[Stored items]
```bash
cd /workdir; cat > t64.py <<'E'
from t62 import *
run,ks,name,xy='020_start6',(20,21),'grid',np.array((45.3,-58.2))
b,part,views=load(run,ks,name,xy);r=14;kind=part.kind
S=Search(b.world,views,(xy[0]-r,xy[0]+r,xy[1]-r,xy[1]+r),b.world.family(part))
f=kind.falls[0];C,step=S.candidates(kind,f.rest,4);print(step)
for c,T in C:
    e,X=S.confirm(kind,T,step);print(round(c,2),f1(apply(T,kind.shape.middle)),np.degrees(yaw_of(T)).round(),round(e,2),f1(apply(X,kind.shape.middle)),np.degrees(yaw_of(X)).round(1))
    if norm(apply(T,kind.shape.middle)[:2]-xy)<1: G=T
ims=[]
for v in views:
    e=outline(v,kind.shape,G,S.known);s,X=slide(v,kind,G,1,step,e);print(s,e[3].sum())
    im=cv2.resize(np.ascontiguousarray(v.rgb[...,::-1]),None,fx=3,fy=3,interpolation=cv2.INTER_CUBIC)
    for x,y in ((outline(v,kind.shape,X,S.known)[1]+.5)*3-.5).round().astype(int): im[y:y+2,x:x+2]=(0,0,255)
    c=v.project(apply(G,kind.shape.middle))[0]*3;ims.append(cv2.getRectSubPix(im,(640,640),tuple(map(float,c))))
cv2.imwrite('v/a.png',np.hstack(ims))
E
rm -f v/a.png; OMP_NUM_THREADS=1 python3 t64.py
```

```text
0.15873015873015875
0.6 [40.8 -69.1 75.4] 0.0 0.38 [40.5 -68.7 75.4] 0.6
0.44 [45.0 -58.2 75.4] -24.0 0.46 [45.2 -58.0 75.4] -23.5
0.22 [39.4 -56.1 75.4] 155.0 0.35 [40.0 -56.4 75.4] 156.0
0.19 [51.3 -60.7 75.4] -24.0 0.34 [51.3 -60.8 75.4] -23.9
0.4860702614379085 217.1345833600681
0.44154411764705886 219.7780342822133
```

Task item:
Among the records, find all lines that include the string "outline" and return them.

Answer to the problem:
    e=outline(v,kind.shape,G,S.known);s,X=slide(v,kind,G,1,step,e);print(s,e[3].sum())
    for x,y in ((outline(v,kind.shape,X,S.known)[1]+.5)*3-.5).round().astype(int): im[y:y+2,x:x+2]=(0,0,255)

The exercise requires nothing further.